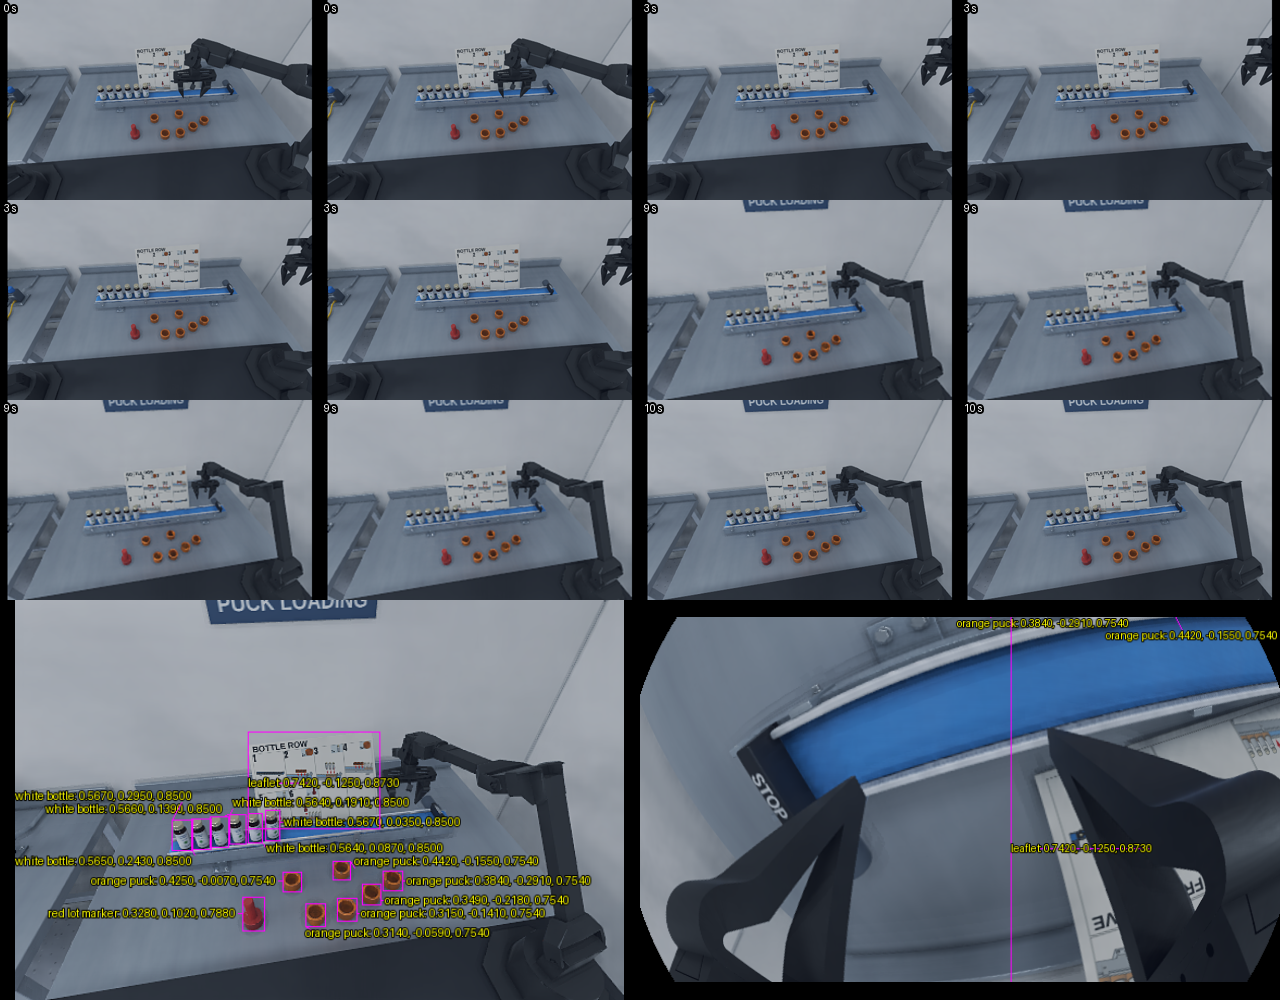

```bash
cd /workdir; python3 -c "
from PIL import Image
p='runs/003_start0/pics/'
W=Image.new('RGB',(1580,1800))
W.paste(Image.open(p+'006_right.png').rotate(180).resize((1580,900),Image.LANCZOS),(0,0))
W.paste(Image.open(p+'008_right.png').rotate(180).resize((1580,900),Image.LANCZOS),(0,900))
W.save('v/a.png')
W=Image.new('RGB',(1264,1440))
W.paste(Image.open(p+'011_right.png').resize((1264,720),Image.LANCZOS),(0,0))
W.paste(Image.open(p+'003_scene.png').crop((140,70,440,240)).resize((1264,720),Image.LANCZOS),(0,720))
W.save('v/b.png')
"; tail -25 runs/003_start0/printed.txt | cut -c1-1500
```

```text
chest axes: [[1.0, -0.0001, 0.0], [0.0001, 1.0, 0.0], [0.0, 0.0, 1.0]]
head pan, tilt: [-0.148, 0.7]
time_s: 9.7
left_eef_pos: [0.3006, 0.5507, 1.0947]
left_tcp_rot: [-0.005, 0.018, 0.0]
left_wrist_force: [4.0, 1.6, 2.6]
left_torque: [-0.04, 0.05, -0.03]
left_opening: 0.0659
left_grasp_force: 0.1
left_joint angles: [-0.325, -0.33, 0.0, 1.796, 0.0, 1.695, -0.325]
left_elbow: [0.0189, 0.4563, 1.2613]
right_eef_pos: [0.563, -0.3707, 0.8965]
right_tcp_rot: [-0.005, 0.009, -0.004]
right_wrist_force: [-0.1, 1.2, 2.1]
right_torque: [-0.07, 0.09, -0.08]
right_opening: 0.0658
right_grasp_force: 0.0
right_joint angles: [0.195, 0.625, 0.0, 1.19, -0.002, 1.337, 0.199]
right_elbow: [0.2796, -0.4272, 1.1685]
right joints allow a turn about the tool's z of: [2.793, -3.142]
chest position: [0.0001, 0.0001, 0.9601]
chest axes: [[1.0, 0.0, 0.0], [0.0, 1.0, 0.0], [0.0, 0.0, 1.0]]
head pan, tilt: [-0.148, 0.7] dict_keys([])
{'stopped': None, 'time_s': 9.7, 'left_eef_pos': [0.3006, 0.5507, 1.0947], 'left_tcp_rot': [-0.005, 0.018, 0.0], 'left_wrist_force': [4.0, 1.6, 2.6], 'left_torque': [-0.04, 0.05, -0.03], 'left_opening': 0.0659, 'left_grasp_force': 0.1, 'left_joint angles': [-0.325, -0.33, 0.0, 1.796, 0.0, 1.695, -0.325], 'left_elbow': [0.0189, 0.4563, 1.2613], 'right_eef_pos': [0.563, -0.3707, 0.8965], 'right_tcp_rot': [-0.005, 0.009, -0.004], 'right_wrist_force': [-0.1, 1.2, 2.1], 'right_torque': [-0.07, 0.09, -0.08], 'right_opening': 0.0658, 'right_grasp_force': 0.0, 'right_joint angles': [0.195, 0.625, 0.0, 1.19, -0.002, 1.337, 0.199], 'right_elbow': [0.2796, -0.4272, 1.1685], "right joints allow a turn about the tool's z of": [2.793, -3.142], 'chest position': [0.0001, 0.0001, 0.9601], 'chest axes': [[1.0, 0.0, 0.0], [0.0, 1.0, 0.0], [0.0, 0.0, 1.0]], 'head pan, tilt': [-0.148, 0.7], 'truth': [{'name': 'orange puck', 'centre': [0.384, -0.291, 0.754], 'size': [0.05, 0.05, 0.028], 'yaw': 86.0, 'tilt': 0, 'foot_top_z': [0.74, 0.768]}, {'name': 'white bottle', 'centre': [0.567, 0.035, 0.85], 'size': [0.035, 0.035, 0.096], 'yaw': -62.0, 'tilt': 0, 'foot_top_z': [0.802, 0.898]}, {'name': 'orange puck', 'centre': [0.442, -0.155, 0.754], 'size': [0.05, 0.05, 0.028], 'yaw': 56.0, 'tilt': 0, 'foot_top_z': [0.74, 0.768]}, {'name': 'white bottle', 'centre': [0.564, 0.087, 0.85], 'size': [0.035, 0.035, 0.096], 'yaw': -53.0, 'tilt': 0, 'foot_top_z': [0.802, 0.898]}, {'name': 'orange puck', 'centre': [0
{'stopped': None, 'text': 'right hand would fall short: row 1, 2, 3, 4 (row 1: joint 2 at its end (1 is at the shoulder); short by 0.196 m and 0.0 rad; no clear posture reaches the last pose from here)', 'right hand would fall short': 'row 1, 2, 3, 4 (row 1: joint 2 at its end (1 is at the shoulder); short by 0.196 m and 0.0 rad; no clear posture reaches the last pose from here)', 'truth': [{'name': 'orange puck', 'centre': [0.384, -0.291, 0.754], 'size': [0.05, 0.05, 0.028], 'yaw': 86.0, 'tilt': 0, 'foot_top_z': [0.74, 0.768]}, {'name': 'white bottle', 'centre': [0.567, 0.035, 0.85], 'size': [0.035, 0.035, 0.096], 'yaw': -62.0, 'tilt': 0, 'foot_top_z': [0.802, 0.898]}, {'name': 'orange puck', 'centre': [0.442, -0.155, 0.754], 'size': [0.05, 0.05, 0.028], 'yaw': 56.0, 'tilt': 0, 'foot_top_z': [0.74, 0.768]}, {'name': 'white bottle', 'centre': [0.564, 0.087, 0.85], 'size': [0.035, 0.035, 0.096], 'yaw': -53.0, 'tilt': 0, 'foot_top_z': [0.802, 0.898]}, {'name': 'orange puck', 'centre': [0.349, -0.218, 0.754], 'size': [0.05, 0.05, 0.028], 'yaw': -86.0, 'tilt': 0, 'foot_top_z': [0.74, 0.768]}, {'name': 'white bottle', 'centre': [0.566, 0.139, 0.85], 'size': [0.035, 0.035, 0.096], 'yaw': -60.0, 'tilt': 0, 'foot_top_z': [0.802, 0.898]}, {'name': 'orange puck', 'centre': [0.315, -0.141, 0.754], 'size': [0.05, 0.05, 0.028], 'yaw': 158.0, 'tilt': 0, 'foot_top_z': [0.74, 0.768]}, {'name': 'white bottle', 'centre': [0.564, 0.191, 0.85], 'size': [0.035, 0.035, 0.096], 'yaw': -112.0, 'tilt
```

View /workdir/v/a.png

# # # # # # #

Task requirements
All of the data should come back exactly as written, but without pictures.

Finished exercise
```bash
cd /workdir; python3 -c "
from PIL import Image
p='runs/003_start0/pics/'
W=Image.new('RGB',(1580,1800))
W.paste(Image.open(p+'006_right.png').rotate(180).resize((1580,900),Image.LANCZOS),(0,0))
W.paste(Image.open(p+'008_right.png').rotate(180).resize((1580,900),Image.LANCZOS),(0,900))
W.save('v/a.png')
W=Image.new('RGB',(1264,1440))
W.paste(Image.open(p+'011_right.png').resize((1264,720),Image.LANCZOS),(0,0))
W.paste(Image.open(p+'003_scene.png').crop((140,70,440,240)).resize((1264,720),Image.LANCZOS),(0,720))
W.save('v/b.png')
"; tail -25 runs/003_start0/printed.txt | cut -c1-1500
```

```text
chest axes: [[1.0, -0.0001, 0.0], [0.0001, 1.0, 0.0], [0.0, 0.0, 1.0]]
head pan, tilt: [-0.148, 0.7]
time_s: 9.7
left_eef_pos: [0.3006, 0.5507, 1.0947]
left_tcp_rot: [-0.005, 0.018, 0.0]
left_wrist_force: [4.0, 1.6, 2.6]
left_torque: [-0.04, 0.05, -0.03]
left_opening: 0.0659
left_grasp_force: 0.1
left_joint angles: [-0.325, -0.33, 0.0, 1.796, 0.0, 1.695, -0.325]
left_elbow: [0.0189, 0.4563, 1.2613]
right_eef_pos: [0.563, -0.3707, 0.8965]
right_tcp_rot: [-0.005, 0.009, -0.004]
right_wrist_force: [-0.1, 1.2, 2.1]
right_torque: [-0.07, 0.09, -0.08]
right_opening: 0.0658
right_grasp_force: 0.0
right_joint angles: [0.195, 0.625, 0.0, 1.19, -0.002, 1.337, 0.199]
right_elbow: [0.2796, -0.4272, 1.1685]
right joints allow a turn about the tool's z of: [2.793, -3.142]
chest position: [0.0001, 0.0001, 0.9601]
chest axes: [[1.0, 0.0, 0.0], [0.0, 1.0, 0.0], [0.0, 0.0, 1.0]]
head pan, tilt: [-0.148, 0.7] dict_keys([])
{'stopped': None, 'time_s': 9.7, 'left_eef_pos': [0.3006, 0.5507, 1.0947], 'left_tcp_rot': [-0.005, 0.018, 0.0], 'left_wrist_force': [4.0, 1.6, 2.6], 'left_torque': [-0.04, 0.05, -0.03], 'left_opening': 0.0659, 'left_grasp_force': 0.1, 'left_joint angles': [-0.325, -0.33, 0.0, 1.796, 0.0, 1.695, -0.325], 'left_elbow': [0.0189, 0.4563, 1.2613], 'right_eef_pos': [0.563, -0.3707, 0.8965], 'right_tcp_rot': [-0.005, 0.009, -0.004], 'right_wrist_force': [-0.1, 1.2, 2.1], 'right_torque': [-0.07, 0.09, -0.08], 'right_opening': 0.0658, 'right_grasp_force': 0.0, 'right_joint angles': [0.195, 0.625, 0.0, 1.19, -0.002, 1.337, 0.199], 'right_elbow': [0.2796, -0.4272, 1.1685], "right joints allow a turn about the tool's z of": [2.793, -3.142], 'chest position': [0.0001, 0.0001, 0.9601], 'chest axes': [[1.0, 0.0, 0.0], [0.0, 1.0, 0.0], [0.0, 0.0, 1.0]], 'head pan, tilt': [-0.148, 0.7], 'truth': [{'name': 'orange puck', 'centre': [0.384, -0.291, 0.754], 'size': [0.05, 0.05, 0.028], 'yaw': 86.0, 'tilt': 0, 'foot_top_z': [0.74, 0.768]}, {'name': 'white bottle', 'centre': [0.567, 0.035, 0.85], 'size': [0.035, 0.035, 0.096], 'yaw': -62.0, 'tilt': 0, 'foot_top_z': [0.802, 0.898]}, {'name': 'orange puck', 'centre': [0.442, -0.155, 0.754], 'size': [0.05, 0.05, 0.028], 'yaw': 56.0, 'tilt': 0, 'foot_top_z': [0.74, 0.768]}, {'name': 'white bottle', 'centre': [0.564, 0.087, 0.85], 'size': [0.035, 0.035, 0.096], 'yaw': -53.0, 'tilt': 0, 'foot_top_z': [0.802, 0.898]}, {'name': 'orange puck', 'centre': [0
{'stopped': None, 'text': 'right hand would fall short: row 1, 2, 3, 4 (row 1: joint 2 at its end (1 is at the shoulder); short by 0.196 m and 0.0 rad; no clear posture reaches the last pose from here)', 'right hand would fall short': 'row 1, 2, 3, 4 (row 1: joint 2 at its end (1 is at the shoulder); short by 0.196 m and 0.0 rad; no clear posture reaches the last pose from here)', 'truth': [{'name': 'orange puck', 'centre': [0.384, -0.291, 0.754], 'size': [0.05, 0.05, 0.028], 'yaw': 86.0, 'tilt': 0, 'foot_top_z': [0.74, 0.768]}, {'name': 'white bottle', 'centre': [0.567, 0.035, 0.85], 'size': [0.035, 0.035, 0.096], 'yaw': -62.0, 'tilt': 0, 'foot_top_z': [0.802, 0.898]}, {'name': 'orange puck', 'centre': [0.442, -0.155, 0.754], 'size': [0.05, 0.05, 0.028], 'yaw': 56.0, 'tilt': 0, 'foot_top_z': [0.74, 0.768]}, {'name': 'white bottle', 'centre': [0.564, 0.087, 0.85], 'size': [0.035, 0.035, 0.096], 'yaw': -53.0, 'tilt': 0, 'foot_top_z': [0.802, 0.898]}, {'name': 'orange puck', 'centre': [0.349, -0.218, 0.754], 'size': [0.05, 0.05, 0.028], 'yaw': -86.0, 'tilt': 0, 'foot_top_z': [0.74, 0.768]}, {'name': 'white bottle', 'centre': [0.566, 0.139, 0.85], 'size': [0.035, 0.035, 0.096], 'yaw': -60.0, 'tilt': 0, 'foot_top_z': [0.802, 0.898]}, {'name': 'orange puck', 'centre': [0.315, -0.141, 0.754], 'size': [0.05, 0.05, 0.028], 'yaw': 158.0, 'tilt': 0, 'foot_top_z': [0.74, 0.768]}, {'name': 'white bottle', 'centre': [0.564, 0.191, 0.85], 'size': [0.035, 0.035, 0.096], 'yaw': -112.0, 'tilt
```

View /workdir/v/a.png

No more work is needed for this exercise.